What is Deno, and why should I care?

Deno is a new, secure runtime for JavaScript. It was invented by Ryan Dahl. Does that name sound familiar? It should! Dahl is the creator of the incredibly successful Node. Node (also called Node.js) was released in 2009 as a way of writing server applications in JavaScript, thereby enabling developers to write both front- and back-end code in the same programming language. It was immediately successful and continues to be incredibly popular.

Figure 1: Deno is pronounced "Dean-oh" (to rhyme with “chino”) and not "Dino" (as in “dinosaur”), even though its mascot is this rather cute dinosaur!

So, what is Deno, apart from an anagram of Node? After over a decade of Node, Dahl took time to reflect on his creation and consider things that he would have done better, if he had known back in 2009 what he knows now. In that decade, web development itself also moved on, and better technologies became available to support some of the things that Node was designed to do. The result of those reflections was Deno—a new way of writing server-side applications in JavaScript that is like Node but improves upon it in several ways.

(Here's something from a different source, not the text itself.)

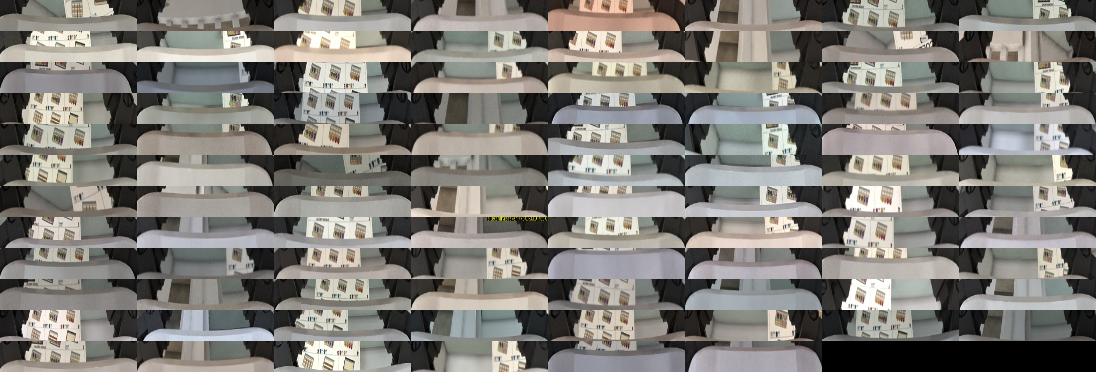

These are some of the ways in which Deno improves on Node:

• Is secure by default. Deno doesn’t allow programs to access your file system, network, or environment unless you explicitly give that program permission to do so.
• Supports TypeScript out of the box. Of course, you can write Node applications in TypeScript too, but you need to install extra packages to do so—and keep them up to date.
• Ships as a single executable file.
• Includes built-in tools. Includes tools such as a dependency inspector (deno info) and a code formatter (deno fmt).
• Includes standard modules. Deno has a set of audited standard modules that are guaranteed to work.

That’s what developers notice when they use Deno. Under the hood, there are significant architectural changes that make Deno an entirely different beast than Node. But I think it’s still safe to say that if you know Node, you’ll find it easy to get up and running in Deno. In fact, I’d go further and say that you are likely to find the whole experience liberating! That’s the purpose of this book: to give you insight into what Deno is, how it works, and why its future looks so promising.

When someone with as much cachet as Ryan Dahl has the humility to say of his creation “Yes, it was good, but it could be better,” it’s hard to ignore! Deno is still in its early days, and it is arguably not quite ready for mainstream use. However, I’m excited about the possibilities for Deno, and I hope that after reading this book, you will be too.

The Deno runtime and the V8 engine

As we’ve already established, Deno is a secure runtime for JavaScript. Node is also a JavaScript runtime. Both are built on the V8 engine. So, what is this V8 engine? Well, before we look at V8 specifically, let’s discuss what an engine is.

An engine takes our source code and compiles it into instructions that can be understood and processed by the machine that it is running on. Initially, all JavaScript code was intended to be run within a web browser. Every browser has an engine, although that engine varies depending on the browser you use. That’s why you can fire up the developer tools in any browser and start writing JavaScript straight away.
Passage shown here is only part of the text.